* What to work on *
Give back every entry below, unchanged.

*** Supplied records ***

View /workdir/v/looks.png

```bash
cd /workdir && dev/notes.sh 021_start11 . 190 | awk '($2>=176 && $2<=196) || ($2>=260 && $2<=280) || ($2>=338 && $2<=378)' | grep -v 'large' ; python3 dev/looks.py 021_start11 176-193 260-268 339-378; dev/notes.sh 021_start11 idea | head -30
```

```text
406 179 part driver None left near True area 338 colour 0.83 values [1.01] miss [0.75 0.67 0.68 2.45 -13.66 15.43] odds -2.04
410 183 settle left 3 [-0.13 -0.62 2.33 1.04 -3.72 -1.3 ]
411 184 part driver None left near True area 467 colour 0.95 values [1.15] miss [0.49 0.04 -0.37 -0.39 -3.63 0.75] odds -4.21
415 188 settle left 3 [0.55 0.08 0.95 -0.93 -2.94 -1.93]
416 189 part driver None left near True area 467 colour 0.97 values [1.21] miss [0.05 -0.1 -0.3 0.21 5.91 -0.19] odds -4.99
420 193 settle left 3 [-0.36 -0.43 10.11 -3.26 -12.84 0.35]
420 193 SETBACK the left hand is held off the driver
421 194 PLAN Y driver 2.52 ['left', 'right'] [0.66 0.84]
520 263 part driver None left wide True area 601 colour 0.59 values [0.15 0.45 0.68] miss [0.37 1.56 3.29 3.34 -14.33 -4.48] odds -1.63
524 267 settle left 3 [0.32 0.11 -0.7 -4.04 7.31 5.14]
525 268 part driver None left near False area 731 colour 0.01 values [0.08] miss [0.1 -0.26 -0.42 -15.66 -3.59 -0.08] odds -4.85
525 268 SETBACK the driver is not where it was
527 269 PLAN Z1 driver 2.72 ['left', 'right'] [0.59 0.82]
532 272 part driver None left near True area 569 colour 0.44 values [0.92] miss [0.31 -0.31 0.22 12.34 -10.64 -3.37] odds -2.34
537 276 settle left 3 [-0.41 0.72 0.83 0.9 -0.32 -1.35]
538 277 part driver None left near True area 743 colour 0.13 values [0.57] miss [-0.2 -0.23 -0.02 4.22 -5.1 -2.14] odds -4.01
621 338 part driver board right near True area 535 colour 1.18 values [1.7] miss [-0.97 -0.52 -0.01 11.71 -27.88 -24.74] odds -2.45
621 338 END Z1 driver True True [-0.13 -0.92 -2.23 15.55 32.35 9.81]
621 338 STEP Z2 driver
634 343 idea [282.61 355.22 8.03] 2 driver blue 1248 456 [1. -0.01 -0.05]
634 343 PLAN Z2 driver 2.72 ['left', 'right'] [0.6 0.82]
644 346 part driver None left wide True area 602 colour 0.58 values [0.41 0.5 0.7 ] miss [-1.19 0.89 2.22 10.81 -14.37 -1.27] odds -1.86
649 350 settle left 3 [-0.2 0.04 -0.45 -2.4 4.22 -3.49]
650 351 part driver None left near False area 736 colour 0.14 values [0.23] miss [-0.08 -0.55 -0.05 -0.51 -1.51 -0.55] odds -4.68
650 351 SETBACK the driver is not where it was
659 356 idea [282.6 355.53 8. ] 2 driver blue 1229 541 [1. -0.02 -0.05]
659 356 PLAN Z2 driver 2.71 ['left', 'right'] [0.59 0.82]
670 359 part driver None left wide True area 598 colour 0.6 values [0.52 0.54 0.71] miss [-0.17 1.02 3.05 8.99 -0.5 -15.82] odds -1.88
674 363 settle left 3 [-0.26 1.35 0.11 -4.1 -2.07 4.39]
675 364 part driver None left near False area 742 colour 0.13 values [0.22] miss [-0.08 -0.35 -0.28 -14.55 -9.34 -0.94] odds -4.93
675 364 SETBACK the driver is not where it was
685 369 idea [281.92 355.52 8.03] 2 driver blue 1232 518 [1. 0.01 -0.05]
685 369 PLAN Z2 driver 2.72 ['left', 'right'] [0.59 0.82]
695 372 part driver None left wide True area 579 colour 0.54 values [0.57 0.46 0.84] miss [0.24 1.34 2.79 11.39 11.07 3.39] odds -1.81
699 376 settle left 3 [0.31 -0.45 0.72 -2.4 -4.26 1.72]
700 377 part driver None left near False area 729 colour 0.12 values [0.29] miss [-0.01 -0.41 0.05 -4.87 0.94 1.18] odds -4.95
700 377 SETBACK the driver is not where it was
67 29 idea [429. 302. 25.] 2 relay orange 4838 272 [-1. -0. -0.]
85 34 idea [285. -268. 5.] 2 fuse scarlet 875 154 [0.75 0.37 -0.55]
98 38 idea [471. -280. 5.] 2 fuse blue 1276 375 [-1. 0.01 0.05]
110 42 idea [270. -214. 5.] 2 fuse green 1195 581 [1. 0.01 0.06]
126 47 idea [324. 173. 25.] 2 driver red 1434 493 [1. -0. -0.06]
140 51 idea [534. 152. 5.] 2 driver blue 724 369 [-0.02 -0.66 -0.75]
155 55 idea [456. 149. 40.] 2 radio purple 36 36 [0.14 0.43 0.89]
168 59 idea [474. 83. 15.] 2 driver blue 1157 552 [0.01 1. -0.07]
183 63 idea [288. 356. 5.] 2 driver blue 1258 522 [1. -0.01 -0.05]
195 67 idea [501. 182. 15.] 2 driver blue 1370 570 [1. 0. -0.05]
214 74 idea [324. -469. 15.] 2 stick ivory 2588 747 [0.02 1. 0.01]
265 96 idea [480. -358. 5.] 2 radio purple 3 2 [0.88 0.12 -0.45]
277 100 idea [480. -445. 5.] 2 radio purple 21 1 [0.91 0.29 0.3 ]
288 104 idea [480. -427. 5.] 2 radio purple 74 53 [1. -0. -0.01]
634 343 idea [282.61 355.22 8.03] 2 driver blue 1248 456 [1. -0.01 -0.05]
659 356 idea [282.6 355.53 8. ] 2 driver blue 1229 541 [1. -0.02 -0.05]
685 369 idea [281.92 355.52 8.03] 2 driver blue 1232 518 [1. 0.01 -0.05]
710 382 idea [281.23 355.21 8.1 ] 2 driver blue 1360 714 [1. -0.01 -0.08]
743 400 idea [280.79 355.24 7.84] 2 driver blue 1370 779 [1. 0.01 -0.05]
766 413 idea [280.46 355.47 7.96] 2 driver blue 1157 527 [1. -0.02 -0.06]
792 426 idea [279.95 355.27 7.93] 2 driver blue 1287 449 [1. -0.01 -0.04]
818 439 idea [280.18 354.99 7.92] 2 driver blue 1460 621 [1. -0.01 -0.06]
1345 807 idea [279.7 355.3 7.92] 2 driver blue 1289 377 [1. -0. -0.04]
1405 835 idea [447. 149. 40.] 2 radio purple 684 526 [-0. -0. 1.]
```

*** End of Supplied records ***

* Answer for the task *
View /workdir/v/looks.png

```bash
cd /workdir && dev/notes.sh 021_start11 . 190 | awk '($2>=176 && $2<=196) || ($2>=260 && $2<=280) || ($2>=338 && $2<=378)' | grep -v 'large' ; python3 dev/looks.py 021_start11 176-193 260-268 339-378; dev/notes.sh 021_start11 idea | head -30
```

```text
406 179 part driver None left near True area 338 colour 0.83 values [1.01] miss [0.75 0.67 0.68 2.45 -13.66 15.43] odds -2.04
410 183 settle left 3 [-0.13 -0.62 2.33 1.04 -3.72 -1.3 ]
411 184 part driver None left near True area 467 colour 0.95 values [1.15] miss [0.49 0.04 -0.37 -0.39 -3.63 0.75] odds -4.21
415 188 settle left 3 [0.55 0.08 0.95 -0.93 -2.94 -1.93]
416 189 part driver None left near True area 467 colour 0.97 values [1.21] miss [0.05 -0.1 -0.3 0.21 5.91 -0.19] odds -4.99
420 193 settle left 3 [-0.36 -0.43 10.11 -3.26 -12.84 0.35]
420 193 SETBACK the left hand is held off the driver
421 194 PLAN Y driver 2.52 ['left', 'right'] [0.66 0.84]
520 263 part driver None left wide True area 601 colour 0.59 values [0.15 0.45 0.68] miss [0.37 1.56 3.29 3.34 -14.33 -4.48] odds -1.63
524 267 settle left 3 [0.32 0.11 -0.7 -4.04 7.31 5.14]
525 268 part driver None left near False area 731 colour 0.01 values [0.08] miss [0.1 -0.26 -0.42 -15.66 -3.59 -0.08] odds -4.85
525 268 SETBACK the driver is not where it was
527 269 PLAN Z1 driver 2.72 ['left', 'right'] [0.59 0.82]
532 272 part driver None left near True area 569 colour 0.44 values [0.92] miss [0.31 -0.31 0.22 12.34 -10.64 -3.37] odds -2.34
537 276 settle left 3 [-0.41 0.72 0.83 0.9 -0.32 -1.35]
538 277 part driver None left near True area 743 colour 0.13 values [0.57] miss [-0.2 -0.23 -0.02 4.22 -5.1 -2.14] odds -4.01
621 338 part driver board right near True area 535 colour 1.18 values [1.7] miss [-0.97 -0.52 -0.01 11.71 -27.88 -24.74] odds -2.45
621 338 END Z1 driver True True [-0.13 -0.92 -2.23 15.55 32.35 9.81]
621 338 STEP Z2 driver
634 343 idea [282.61 355.22 8.03] 2 driver blue 1248 456 [1. -0.01 -0.05]
634 343 PLAN Z2 driver 2.72 ['left', 'right'] [0.6 0.82]
644 346 part driver None left wide True area 602 colour 0.58 values [0.41 0.5 0.7 ] miss [-1.19 0.89 2.22 10.81 -14.37 -1.27] odds -1.86
649 350 settle left 3 [-0.2 0.04 -0.45 -2.4 4.22 -3.49]
650 351 part driver None left near False area 736 colour 0.14 values [0.23] miss [-0.08 -0.55 -0.05 -0.51 -1.51 -0.55] odds -4.68
650 351 SETBACK the driver is not where it was
659 356 idea [282.6 355.53 8. ] 2 driver blue 1229 541 [1. -0.02 -0.05]
659 356 PLAN Z2 driver 2.71 ['left', 'right'] [0.59 0.82]
670 359 part driver None left wide True area 598 colour 0.6 values [0.52 0.54 0.71] miss [-0.17 1.02 3.05 8.99 -0.5 -15.82] odds -1.88
674 363 settle left 3 [-0.26 1.35 0.11 -4.1 -2.07 4.39]
675 364 part driver None left near False area 742 colour 0.13 values [0.22] miss [-0.08 -0.35 -0.28 -14.55 -9.34 -0.94] odds -4.93
675 364 SETBACK the driver is not where it was
685 369 idea [281.92 355.52 8.03] 2 driver blue 1232 518 [1. 0.01 -0.05]
685 369 PLAN Z2 driver 2.72 ['left', 'right'] [0.59 0.82]
695 372 part driver None left wide True area 579 colour 0.54 values [0.57 0.46 0.84] miss [0.24 1.34 2.79 11.39 11.07 3.39] odds -1.81
699 376 settle left 3 [0.31 -0.45 0.72 -2.4 -4.26 1.72]
700 377 part driver None left near False area 729 colour 0.12 values [0.29] miss [-0.01 -0.41 0.05 -4.87 0.94 1.18] odds -4.95
700 377 SETBACK the driver is not where it was
67 29 idea [429. 302. 25.] 2 relay orange 4838 272 [-1. -0. -0.]
85 34 idea [285. -268. 5.] 2 fuse scarlet 875 154 [0.75 0.37 -0.55]
98 38 idea [471. -280. 5.] 2 fuse blue 1276 375 [-1. 0.01 0.05]
110 42 idea [270. -214. 5.] 2 fuse green 1195 581 [1. 0.01 0.06]
126 47 idea [324. 173. 25.] 2 driver red 1434 493 [1. -0. -0.06]
140 51 idea [534. 152. 5.] 2 driver blue 724 369 [-0.02 -0.66 -0.75]
155 55 idea [456. 149. 40.] 2 radio purple 36 36 [0.14 0.43 0.89]
168 59 idea [474. 83. 15.] 2 driver blue 1157 552 [0.01 1. -0.07]
183 63 idea [288. 356. 5.] 2 driver blue 1258 522 [1. -0.01 -0.05]
195 67 idea [501. 182. 15.] 2 driver blue 1370 570 [1. 0. -0.05]
214 74 idea [324. -469. 15.] 2 stick ivory 2588 747 [0.02 1. 0.01]
265 96 idea [480. -358. 5.] 2 radio purple 3 2 [0.88 0.12 -0.45]
277 100 idea [480. -445. 5.] 2 radio purple 21 1 [0.91 0.29 0.3 ]
288 104 idea [480. -427. 5.] 2 radio purple 74 53 [1. -0. -0.01]
634 343 idea [282.61 355.22 8.03] 2 driver blue 1248 456 [1. -0.01 -0.05]
659 356 idea [282.6 355.53 8. ] 2 driver blue 1229 541 [1. -0.02 -0.05]
685 369 idea [281.92 355.52 8.03] 2 driver blue 1232 518 [1. 0.01 -0.05]
710 382 idea [281.23 355.21 8.1 ] 2 driver blue 1360 714 [1. -0.01 -0.08]
743 400 idea [280.79 355.24 7.84] 2 driver blue 1370 779 [1. 0.01 -0.05]
766 413 idea [280.46 355.47 7.96] 2 driver blue 1157 527 [1. -0.02 -0.06]
792 426 idea [279.95 355.27 7.93] 2 driver blue 1287 449 [1. -0.01 -0.04]
818 439 idea [280.18 354.99 7.92] 2 driver blue 1460 621 [1. -0.01 -0.06]
1345 807 idea [279.7 355.3 7.92] 2 driver blue 1289 377 [1. -0. -0.04]
1405 835 idea [447. 149. 40.] 2 radio purple 684 526 [-0. -0. 1.]
```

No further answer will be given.